Fig 4 — Effect of Na⁺ concentration on growth of wild-type and mutant strains cultured with acetate at pH 6.8. Data shown are the means ± standard deviations of four replicate experiments. Filled symbols, wild type; open symbols, Δ*mrpA* mutant; squares, 0.54 M Na⁺; triangles, 1.04 M Na⁺. The final optical densities for the wild type and mutant cultured with 0.54 M Na⁺ were 0.64 ± 0.05 and 0.48 ± 0.01, respectively. The final optical densities for the wild type and mutant cultured with 1.04 M Na⁺ were 0.48 ± 0.01 and 0.57 ± 0.03, respectively.
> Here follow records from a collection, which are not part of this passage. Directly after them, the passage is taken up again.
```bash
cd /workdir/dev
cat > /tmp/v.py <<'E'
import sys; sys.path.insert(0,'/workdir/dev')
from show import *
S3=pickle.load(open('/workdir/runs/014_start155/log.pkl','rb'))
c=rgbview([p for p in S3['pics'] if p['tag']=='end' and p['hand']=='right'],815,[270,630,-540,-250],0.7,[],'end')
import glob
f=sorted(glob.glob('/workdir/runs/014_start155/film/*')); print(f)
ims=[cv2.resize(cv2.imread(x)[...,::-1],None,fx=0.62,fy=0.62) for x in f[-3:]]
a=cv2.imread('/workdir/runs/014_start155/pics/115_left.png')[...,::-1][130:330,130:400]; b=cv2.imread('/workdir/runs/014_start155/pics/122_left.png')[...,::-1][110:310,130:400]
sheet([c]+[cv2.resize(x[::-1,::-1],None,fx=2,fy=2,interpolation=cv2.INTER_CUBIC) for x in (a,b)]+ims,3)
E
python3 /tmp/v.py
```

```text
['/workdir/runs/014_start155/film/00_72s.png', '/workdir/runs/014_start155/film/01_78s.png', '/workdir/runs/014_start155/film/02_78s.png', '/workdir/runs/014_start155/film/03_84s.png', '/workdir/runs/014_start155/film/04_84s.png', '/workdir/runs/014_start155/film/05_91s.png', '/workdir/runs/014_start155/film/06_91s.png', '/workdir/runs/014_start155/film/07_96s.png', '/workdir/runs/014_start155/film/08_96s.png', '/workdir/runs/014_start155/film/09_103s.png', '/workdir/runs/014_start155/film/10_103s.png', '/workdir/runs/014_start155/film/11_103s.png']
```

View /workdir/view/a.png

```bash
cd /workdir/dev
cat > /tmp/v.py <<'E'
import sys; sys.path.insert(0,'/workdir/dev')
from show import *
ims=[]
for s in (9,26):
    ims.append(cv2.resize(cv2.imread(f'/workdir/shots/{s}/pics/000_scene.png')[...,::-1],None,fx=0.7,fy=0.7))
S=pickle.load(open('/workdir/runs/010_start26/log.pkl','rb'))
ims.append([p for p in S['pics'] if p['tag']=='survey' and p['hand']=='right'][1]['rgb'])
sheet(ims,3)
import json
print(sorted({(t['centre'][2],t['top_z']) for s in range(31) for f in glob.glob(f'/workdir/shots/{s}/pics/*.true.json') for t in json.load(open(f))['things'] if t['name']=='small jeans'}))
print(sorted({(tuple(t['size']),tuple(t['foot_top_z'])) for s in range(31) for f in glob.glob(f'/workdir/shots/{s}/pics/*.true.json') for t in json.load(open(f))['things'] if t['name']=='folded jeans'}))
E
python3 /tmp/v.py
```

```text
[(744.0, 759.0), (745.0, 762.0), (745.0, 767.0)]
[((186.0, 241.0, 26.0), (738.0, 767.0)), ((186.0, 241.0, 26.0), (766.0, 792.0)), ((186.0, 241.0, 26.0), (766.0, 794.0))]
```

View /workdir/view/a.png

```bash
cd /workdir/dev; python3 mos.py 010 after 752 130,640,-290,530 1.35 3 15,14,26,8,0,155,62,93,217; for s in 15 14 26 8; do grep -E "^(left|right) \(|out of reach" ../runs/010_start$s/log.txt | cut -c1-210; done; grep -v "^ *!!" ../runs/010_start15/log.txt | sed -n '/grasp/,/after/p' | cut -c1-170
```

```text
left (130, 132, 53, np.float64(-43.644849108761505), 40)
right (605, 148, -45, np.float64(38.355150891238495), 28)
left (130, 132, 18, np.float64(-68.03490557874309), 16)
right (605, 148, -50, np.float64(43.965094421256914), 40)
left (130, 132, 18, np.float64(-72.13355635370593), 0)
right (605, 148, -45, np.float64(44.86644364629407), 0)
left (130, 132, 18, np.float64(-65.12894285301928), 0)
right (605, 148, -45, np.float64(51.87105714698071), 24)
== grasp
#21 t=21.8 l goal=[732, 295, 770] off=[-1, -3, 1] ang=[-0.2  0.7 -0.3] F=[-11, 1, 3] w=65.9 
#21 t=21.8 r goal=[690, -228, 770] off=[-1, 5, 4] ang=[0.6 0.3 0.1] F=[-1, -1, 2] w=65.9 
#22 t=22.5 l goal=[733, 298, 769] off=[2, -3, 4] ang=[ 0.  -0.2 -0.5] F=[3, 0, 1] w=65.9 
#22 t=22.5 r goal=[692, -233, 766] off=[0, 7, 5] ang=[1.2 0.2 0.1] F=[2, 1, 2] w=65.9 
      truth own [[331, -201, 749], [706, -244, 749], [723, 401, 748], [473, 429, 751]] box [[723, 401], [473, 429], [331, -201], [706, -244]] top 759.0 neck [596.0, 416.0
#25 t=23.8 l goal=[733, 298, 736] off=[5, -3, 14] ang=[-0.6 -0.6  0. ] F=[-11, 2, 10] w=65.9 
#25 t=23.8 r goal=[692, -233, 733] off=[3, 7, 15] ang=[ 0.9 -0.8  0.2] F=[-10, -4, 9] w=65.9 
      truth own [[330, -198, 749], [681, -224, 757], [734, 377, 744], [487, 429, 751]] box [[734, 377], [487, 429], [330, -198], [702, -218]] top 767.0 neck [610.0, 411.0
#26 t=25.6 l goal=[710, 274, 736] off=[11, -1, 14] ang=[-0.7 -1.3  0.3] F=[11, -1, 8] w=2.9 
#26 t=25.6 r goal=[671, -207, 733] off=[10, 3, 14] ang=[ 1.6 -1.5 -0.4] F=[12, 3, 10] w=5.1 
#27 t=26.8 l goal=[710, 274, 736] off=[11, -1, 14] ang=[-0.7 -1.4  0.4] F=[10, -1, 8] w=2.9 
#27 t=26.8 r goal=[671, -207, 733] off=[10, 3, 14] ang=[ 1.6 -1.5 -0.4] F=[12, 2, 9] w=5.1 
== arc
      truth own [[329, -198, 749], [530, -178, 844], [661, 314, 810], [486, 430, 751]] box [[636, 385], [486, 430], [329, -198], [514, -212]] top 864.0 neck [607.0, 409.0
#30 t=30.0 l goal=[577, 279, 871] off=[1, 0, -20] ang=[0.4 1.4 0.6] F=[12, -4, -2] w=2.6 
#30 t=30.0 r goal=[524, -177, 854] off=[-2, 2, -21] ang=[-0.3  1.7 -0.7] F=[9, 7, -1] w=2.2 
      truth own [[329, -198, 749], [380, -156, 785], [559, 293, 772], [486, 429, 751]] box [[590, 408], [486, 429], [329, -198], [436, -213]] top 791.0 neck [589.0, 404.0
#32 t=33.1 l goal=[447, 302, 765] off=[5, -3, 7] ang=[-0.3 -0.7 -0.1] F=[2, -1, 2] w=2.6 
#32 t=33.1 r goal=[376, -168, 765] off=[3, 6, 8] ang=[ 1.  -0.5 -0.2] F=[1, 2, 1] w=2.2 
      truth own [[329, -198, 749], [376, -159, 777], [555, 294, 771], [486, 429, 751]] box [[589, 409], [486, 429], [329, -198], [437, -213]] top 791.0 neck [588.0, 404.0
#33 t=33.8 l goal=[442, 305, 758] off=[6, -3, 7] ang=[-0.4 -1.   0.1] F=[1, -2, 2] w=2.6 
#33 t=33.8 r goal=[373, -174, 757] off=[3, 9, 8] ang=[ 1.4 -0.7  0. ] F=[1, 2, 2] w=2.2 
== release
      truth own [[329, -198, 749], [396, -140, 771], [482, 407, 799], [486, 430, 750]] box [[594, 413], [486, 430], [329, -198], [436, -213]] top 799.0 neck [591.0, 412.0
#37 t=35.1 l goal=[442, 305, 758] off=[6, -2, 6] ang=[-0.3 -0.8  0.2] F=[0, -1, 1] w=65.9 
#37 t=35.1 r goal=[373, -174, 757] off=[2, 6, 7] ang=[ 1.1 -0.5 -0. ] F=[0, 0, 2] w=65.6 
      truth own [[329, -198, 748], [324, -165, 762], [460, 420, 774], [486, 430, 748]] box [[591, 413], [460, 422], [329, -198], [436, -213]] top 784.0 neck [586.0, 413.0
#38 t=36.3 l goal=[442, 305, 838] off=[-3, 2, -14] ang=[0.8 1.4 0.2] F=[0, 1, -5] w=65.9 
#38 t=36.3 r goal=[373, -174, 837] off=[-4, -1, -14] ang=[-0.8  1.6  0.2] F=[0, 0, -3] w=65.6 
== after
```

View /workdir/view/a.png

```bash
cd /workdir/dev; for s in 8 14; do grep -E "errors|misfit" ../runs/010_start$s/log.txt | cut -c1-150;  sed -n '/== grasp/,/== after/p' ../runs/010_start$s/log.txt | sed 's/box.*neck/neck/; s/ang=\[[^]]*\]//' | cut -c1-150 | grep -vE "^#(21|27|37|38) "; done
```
Figure 5 compares growth parameters of the wild type and ΔmrpA mutant cultured with a starting concentration of 10 mM acetate in medium buffered at pH 6.8 and containing 0.54 M Na⁺. The growth rate and final optical density were lower for the mutant and wild type compared with growth in medium with a starting concentration of 100 mM (Fig. 2). As the concentration of acetate steadily decreased in batch culture, the results indicated that concentrations below 10 mM were growth limiting. Furthermore, the growth rate and final optical density were substantially lower for the mutant versus wild type cultured with 10 mM acetate (Fig. 5). This trend held for wild-type and mutant strains cultured with 5 mM acetate, except the difference between growth parameters for the wild-type versus mutant were more pronounced (Fig. 6). These results establish the importance of MrpA for growth of M. acetivorans with low, growth-limiting concentrations of acetate. When cultured with 10 mM acetate, the wild type and mutant produced approximately the same amount of methane, close to the 1.0 mmol expected for 100-ml cultures (Table 1). However, the dry weight/methane ratio was significantly lower for the mutant versus the wild type, a result indicating that MrpA is important for efficient coupling of growth and methanogenesis with low concentrations of acetate that limit growth.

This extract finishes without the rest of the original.